The principle setup of a light-sheet fluorescence microscope

Light-sheet fluorescence microscopy (LSFM) is a fluorescence microscopy technique with an intermediate-to-high optical resolution, but good optical sectioning capabilities and high speed. In contrast to epifluorescence microscopy only a thin slice (usually a few hundred nanometers to a few micrometers) of the sample is illuminated perpendicularly to the direction of observation. For illumination, a laser light-sheet is used, i.e. a laser beam which is focused only in one direction (e.g. using a cylindrical lens). A second method uses a circular beam scanned in one direction to create the light-sheet. As only the actually observed section is illuminated, this method reduces the photodamage and stress induced on a living sample. Also the good optical sectioning capability reduces the background signal and thus creates images with higher contrast, comparable to confocal microscopy. Because light-sheet fluorescence microscopy scans samples by using a plane of light instead of a point (as in confocal microscopy), it can acquire images at speeds 100 to 1,000 times faster than those offered by point-scanning methods.

Comparison of different microscopy illumination modalities (LSFM: light-sheet fluorescence microscopy, WF: wide-field microscopy, CF: confocal microscopy). Light-sheet fluorescence microscopy combines good z-sectioning (as confocal) and illuminates only the observed plane

This method is used in cell biology and for microscopy of intact, often chemically cleared, organs, embryos, and organisms.

Starting in 1994, light-sheet fluorescence microscopy was developed as orthogonal plane fluorescence optical sectioning microscopy or tomography (OPFOS) mainly for large samples and later as the selective/single plane illumination microscopy (SPIM) also with sub-cellular resolution. This introduced an illumination scheme into fluorescence microscopy, which has already been used successfully for dark-field microscopy under the name ultramicroscopy.

== Setup ==

=== Basic setup ===

Illustration of different light-sheet fluorescence microscope implementations.
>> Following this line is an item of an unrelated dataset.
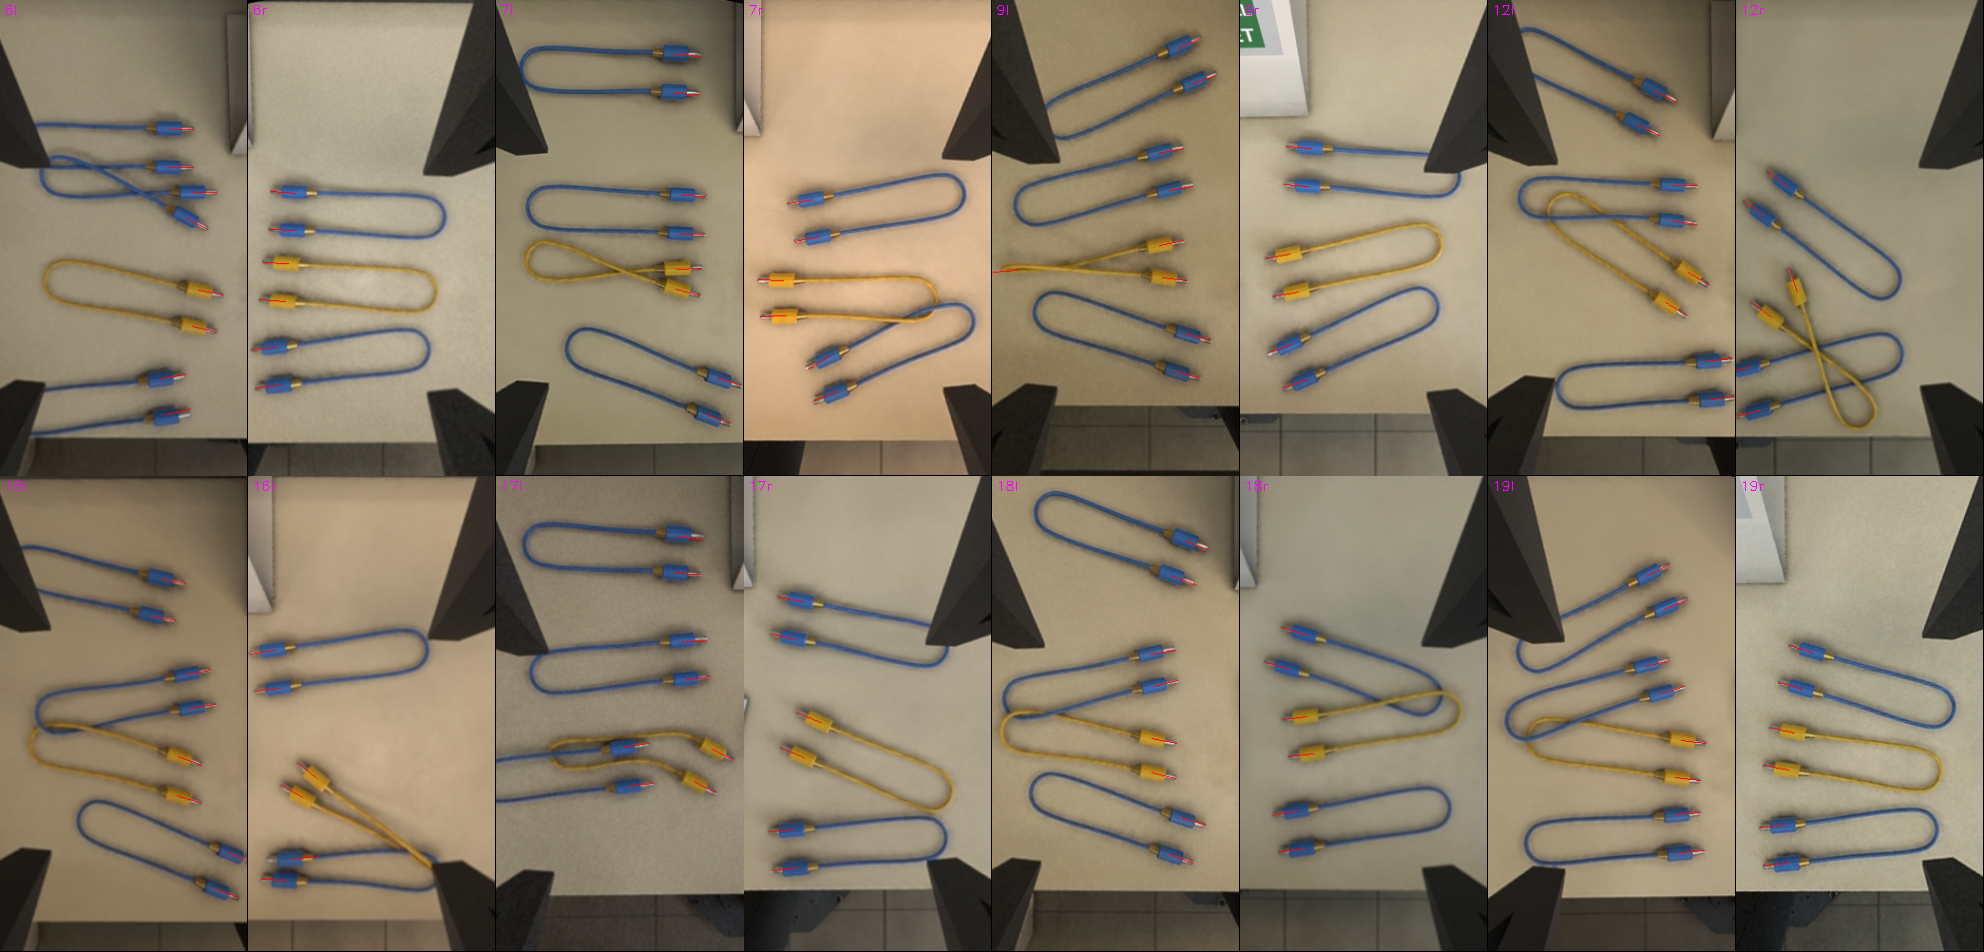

See text for details. Legend: CAM=camera, TL=tube lens, F=filter, DO=detection objective, S=sample, SC=sample chamber, PO=projection objective, CL=cylindrical lens, SM=scanning mirror

In this type of microscopy, the illumination is done perpendicularly to the direction of observation (see schematic image at the top of the article). The expanded beam of a laser is focused in only one direction by a cylindrical lens, or by a combination of a cylindrical lens and a microscope objective as the latter is available in better optical quality and with higher numerical aperture than the first. This way a thin sheet of light or light-sheet is created in the focal region that can be used to excite fluorescence only in a thin slice (usually a few micrometers thin) of the sample.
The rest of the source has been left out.